Десять дней оставалась Бетти в больнице. Как маленький мальчик, зачеркивал я каждое утро на календаре вчерашний день и подготовлял все для торжественного возвращения Бетти. Трудился я теперь с небывалым усердием. После минут, пережитых у кроватки ребенка, меня не покидало чувство огромной ответственности. «Ты должен зарабатывать! — твердил я себе. — Ты должен заботиться о будущем. Кто знает, что оно таит? Твой ребенок должен стать настоящим человеком! Пусть твоему сыну живется лучше, чем тебе!»
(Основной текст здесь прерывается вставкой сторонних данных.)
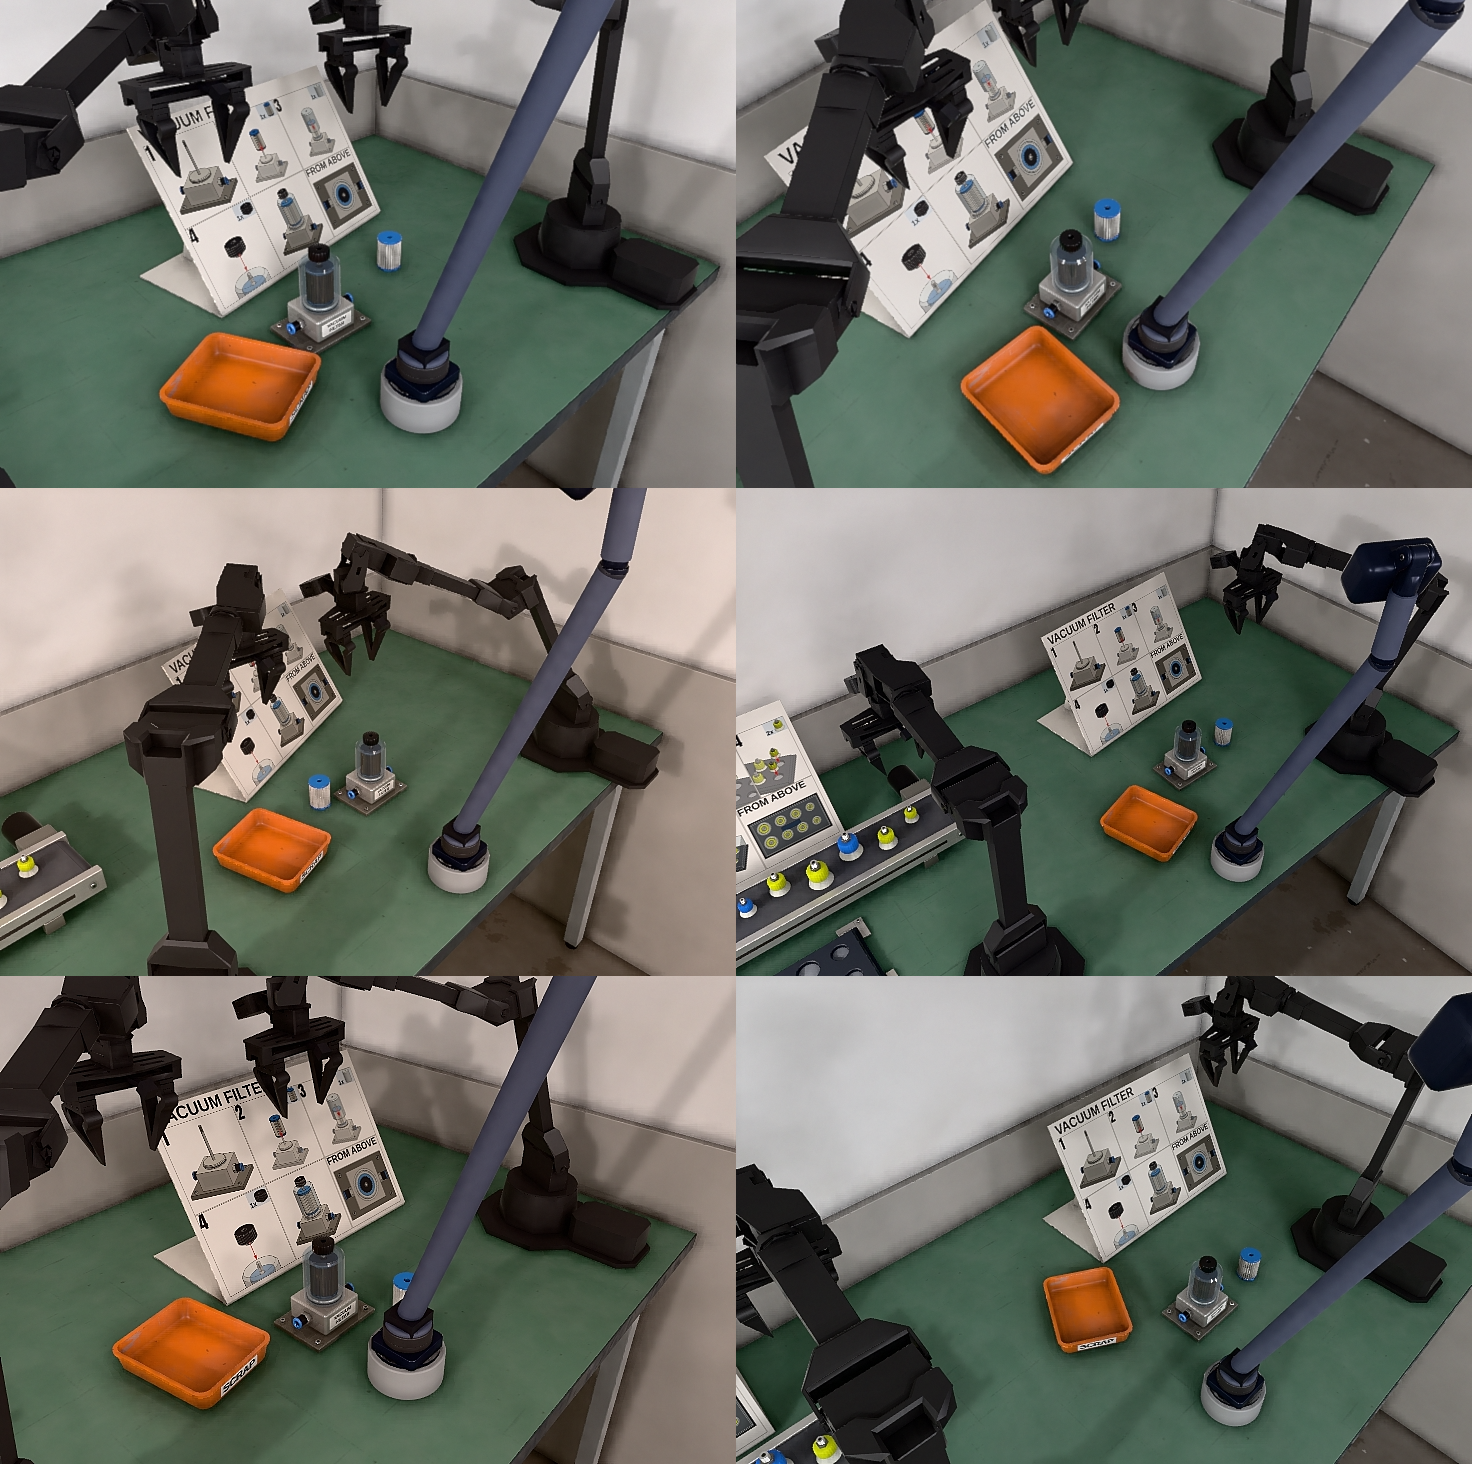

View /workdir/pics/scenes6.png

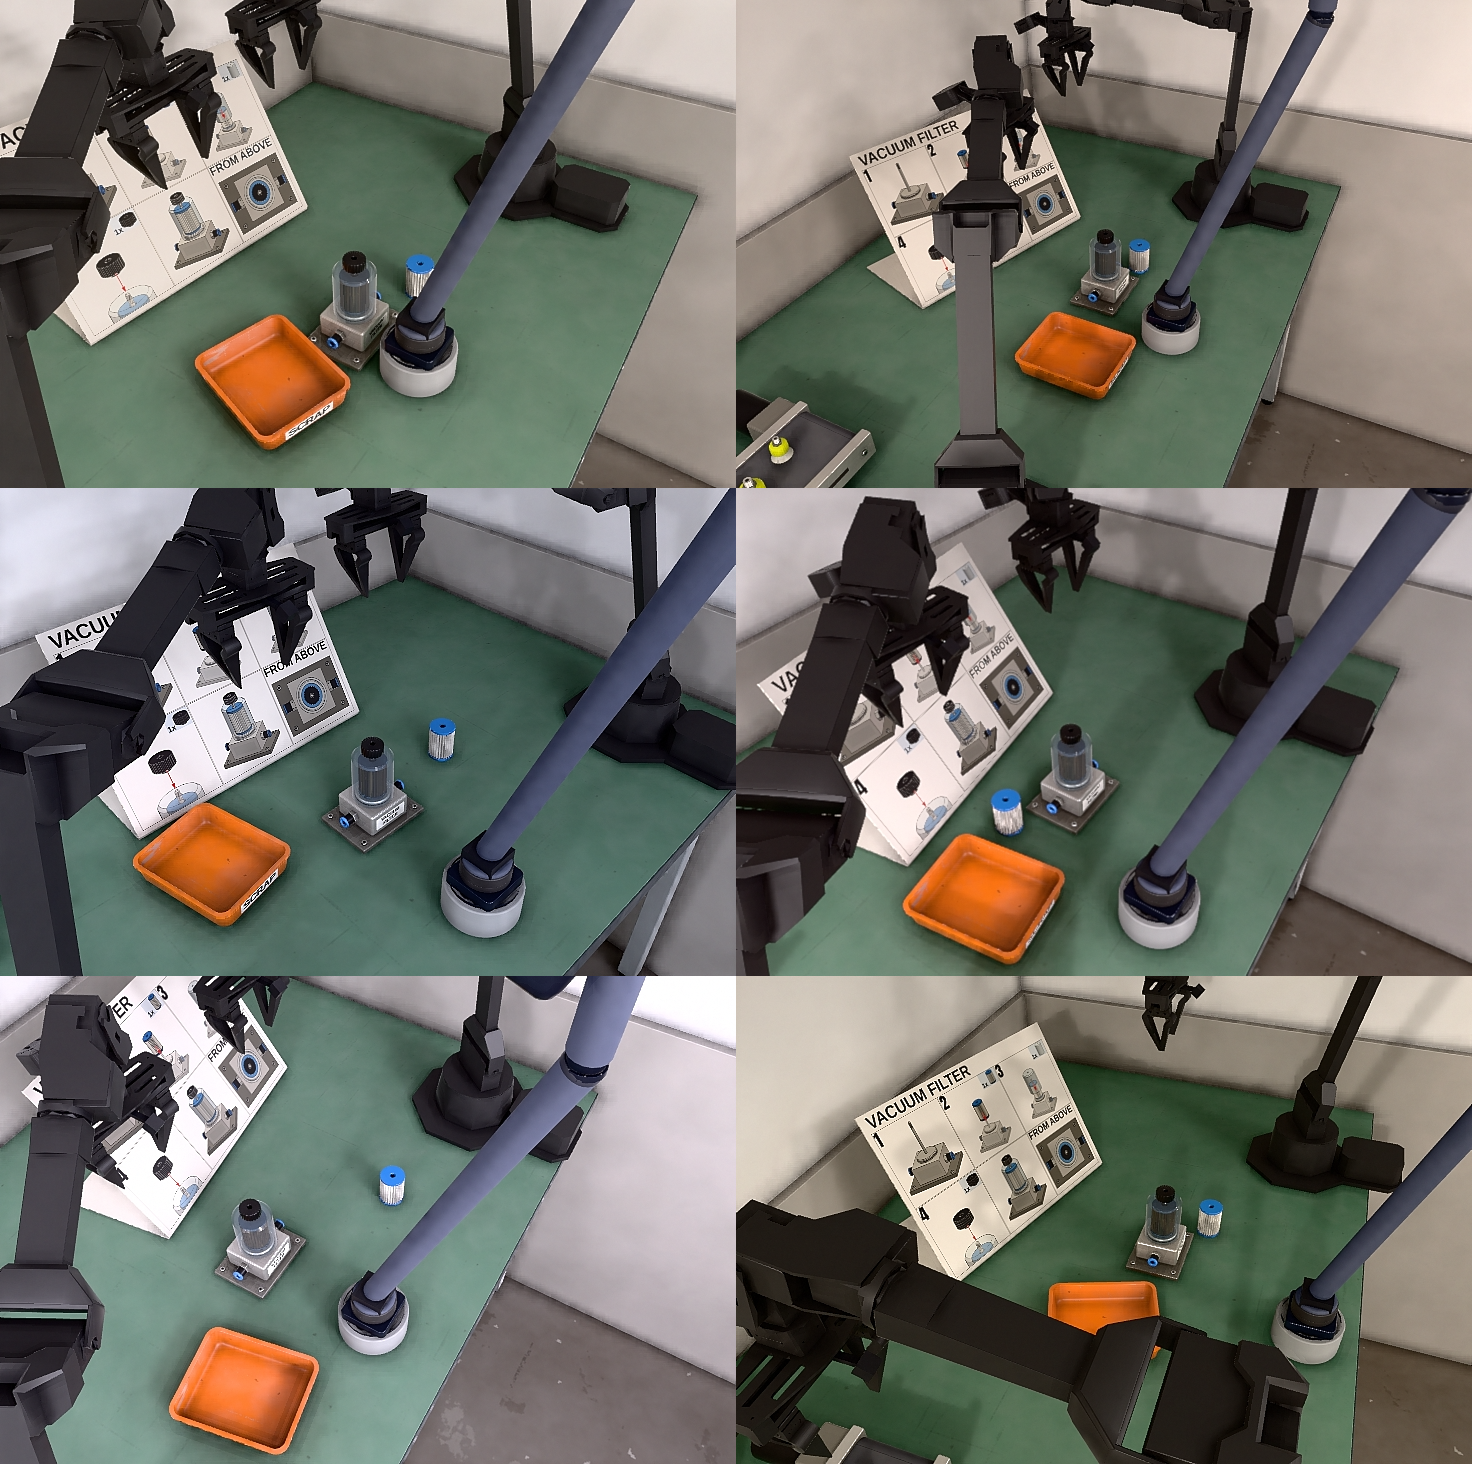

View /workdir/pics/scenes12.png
Главным образом это и заставляло меня неутомимо работать! Я на себе испытал ужас нищенского детства и хотел избавить сына от подобной участи.

Кружась в водовороте своих дел, я не замечал, как мелькали дни, но вечера и ночи ползли бесконечно медленно. Вокруг не было никого, с кем я мог бы поговорить, как раз теперь, когда сердце было переполнено. И вог я опять поехал к Эрике. «Только поболтаю с ней немного!» — решил я. Но и тогда уже знал наверняка, что не вернусь домой ночевать.

Так оно и случилось! Эрика действительно была замечательная женщина! С ней можно было говорить о чем угодно. Весь вечер оставался я у нее и рассказывал про Бетти и ребенка. Она задавала множество вопросов, и я чувствовал, что она радуется вместе со мной. Около полуночи она сказала:

— Уже поздно, Гуляка Петрус! Останешься ночевать у меня?

Я невольно рассмеялся. Ее откровенность всегда ставила меня в тупик.

— Ты по-прежнему не возражаешь? — спросил я. — Ведь ты теперь знаешь, что я тебя не люблю!

— Меня тянет к тебе именно потому, что ты меня не любишь, — возразила она и закурила папиросу. — Звучит странно, а? Но такая уж я есть!

Я остался у нее. Наутро, когда я одевался, она сказала:

— Так вот, твоя жена возвращается. Жизнь у тебя пойдет, как раньше, и мы больше не увидимся. Понимаешь ли ты теперь, что это не было изменой?

Я и сам уже думал о том, чтобы порвать с Эрикой. Все же я изобразил удивление.

— Почему же нам больше не видеться? Я буду часто приезжать в ваш город.

Она зевнула.

— Не лицемерь, Гуляка Петрус. Я ведь тебя хорошо знаю! Отправляйся-ка теперь к своей Бетти, я больше не хочу тебя видеть. Нет, помолчи, я знаю, что ты хочешь сказать, и знаю, что это будет ложь! Поди сюда, поцелуй меня!.. Вот так… И обещай, что больше не будешь приходить ко мне, что наше маленькое приключение на этом окончится.

Она была права, совершенно права. Я тоже чувствовал, что больше чем когда-либо принадлежу Бетти. Так мы оба дали обещание забыть друг друга.

— Гуляка Петрус, а ну поцелуй меня еще раз на прощанье! — сказала Эрика.

Это были последние слова, которые я от нее слышал. Мы сдержали слово и больше никогда не встречались. Поистине необычайно привлекательной и опытной женщиной была эта Эрика! Но и умницей тоже: она брала от жизни то, что хотела, и знала, когда следует поставить точку.